From the above it appears that there were three periods during which different methods. were used. . Before December, 1932, plaintiff and Marinello sold directly to the trade, paying Sales Affiliates, Inc., *421 40 per cent, of the net sales for acting as exclusive sales agent, carrying on the advertising and promoting sales. From December, 1932, to June, 1933, its packaged products were sold to Sales Affiliates, Inc., at prices considerably less than to the trade, and Sales Affiliates, Inc., sold to the trade at the old trade prices. Beginning June, 1933, Inecto became the manufacturer of both its own and Marinello’s products and sold to Sales Affiliates, Inc., in bulk at new bulk prices, and Marinello packaged all of the products, Sales Affiliates, Inc., selling the packaged goods to the trade at the old trade prices.

For the purpose of avoiding details and yet presenting the general principles involved, only the various prices at which the hair dye was sold will be considered, as that article constituted 90 per cent, to 95 per cent, of plaintiff’s business.

During the first period of operations, when products were sold directly to the trade, the principal form in which the dye was sold was a case designated as “Case No. 11.” This consisted of four one-half ounce bottles of hair dye and four one-half ounce bottles of an oxidizing agent known as Notoxide. It was sold to the trade at a list price of $3 with an average discount of 23 per cent., or at an average net price of $2.31. The same case was sold to Sales Affiliates during the second period of operation (December, 1932, to May 31, 1933) at 75 cents per case. During this period Sales Affiliates, Inc., resold to the trade, again at an average net price of $2.31 per case. During the third period (commencing June 1, 1933) the hair dye was sold by the plaintiff to Sales Affiliates, Inc., in five-gallon bottles at $15 per gallon.

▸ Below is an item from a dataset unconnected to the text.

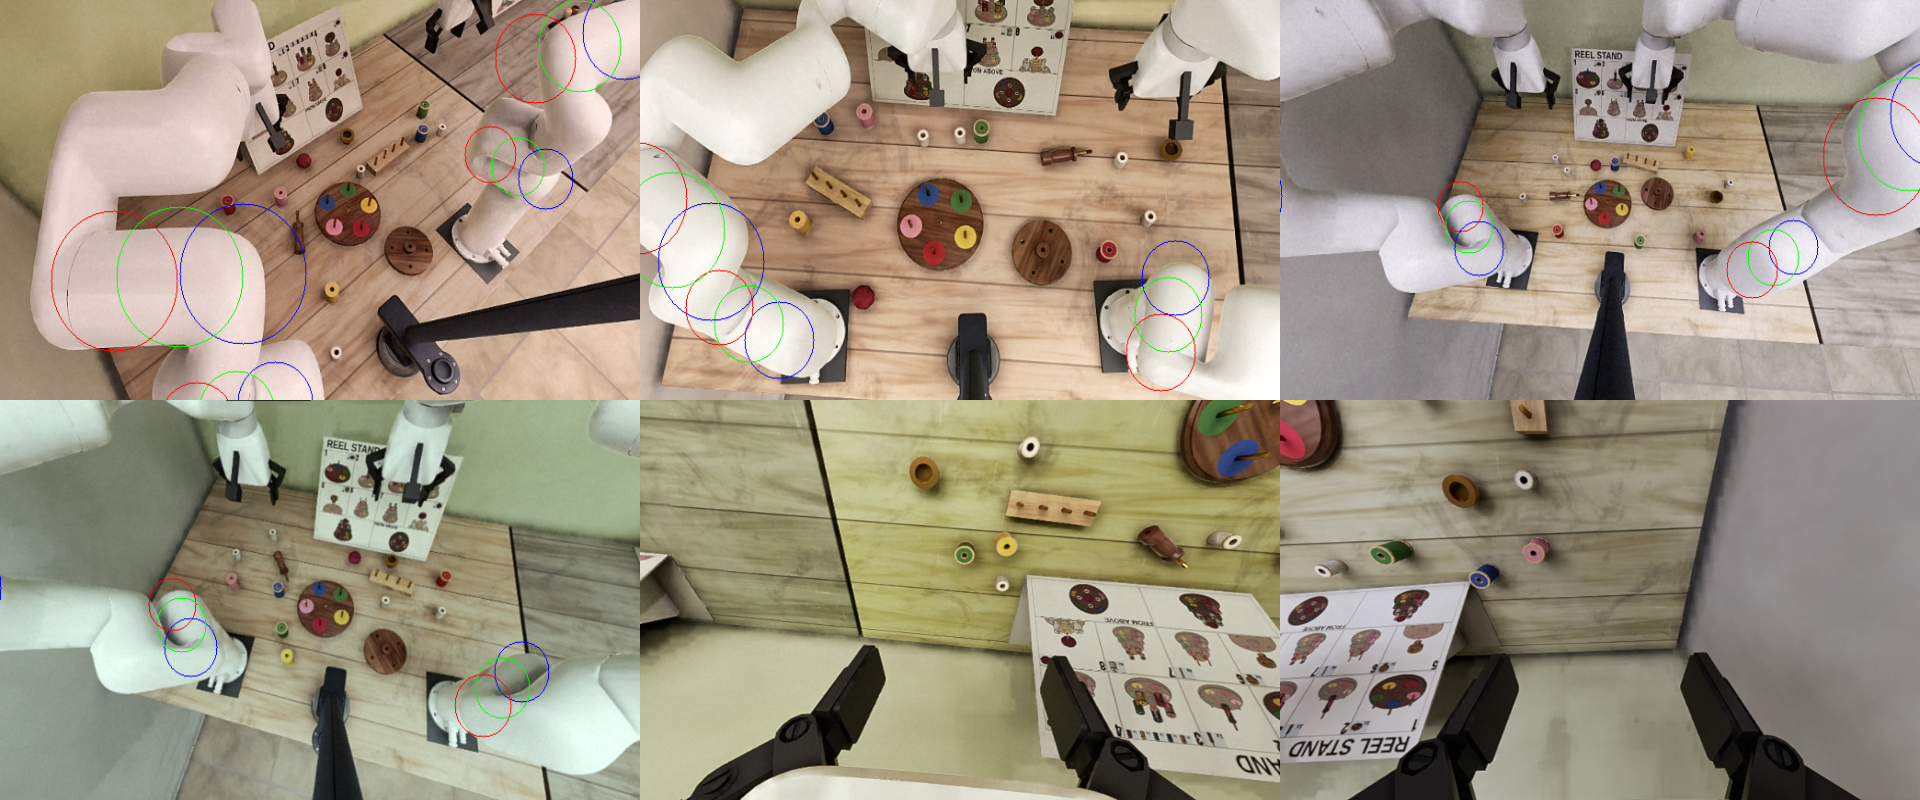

In the first period, when sales were made to the trade at an average net price of $2.31, the plaintiff had paid excise taxes to the government on the actual price received. During the second period, when the same article was sold to Sales Affiliates, Inc., for 75 cents per case, the excise taxes were paid on a basis of $1.26 per case. This figure of $1.26 was arrived at by the plaintiff on the following basis: Under its contract of January 10, 1930, by which Sales Affiliates, Inc., had acted as their sole sales agent, Inecto had received 60 per cent, of net sales which had averaged $1.39. From this was deducted expenses of 13 cents for shipping, billing, and credit risks. During the third period, when sales in bulk were made at $15 per gallon, the taxes were paid on this price. For the March period, when Case No. 11 was sold intercompany at 75 cents and a tax paid on a basis of $1.26, the Commissioner taxed on a valuation of $2.32, the average price received by Sales Affiliates, Inc., from the trade. In August, 1933, when the “price” to Sales Affiliates, Inc., was $15 a gallon in bulk, the Commissioner converted it into units containing the same quantity included in Case No. 11 and based the tax on the price at which Sales Affiliates, Inc., sold it to the trade. It appears therefor that on the same quantity of materials the government was paid as tax (calculated at 10 per cent.) during the first period, 23.1 cents; during the second period, 12,6 cents; «and during the third period, 2.3 cents. This will indicate the reduction in taxes sought to be effected by the changes in operation.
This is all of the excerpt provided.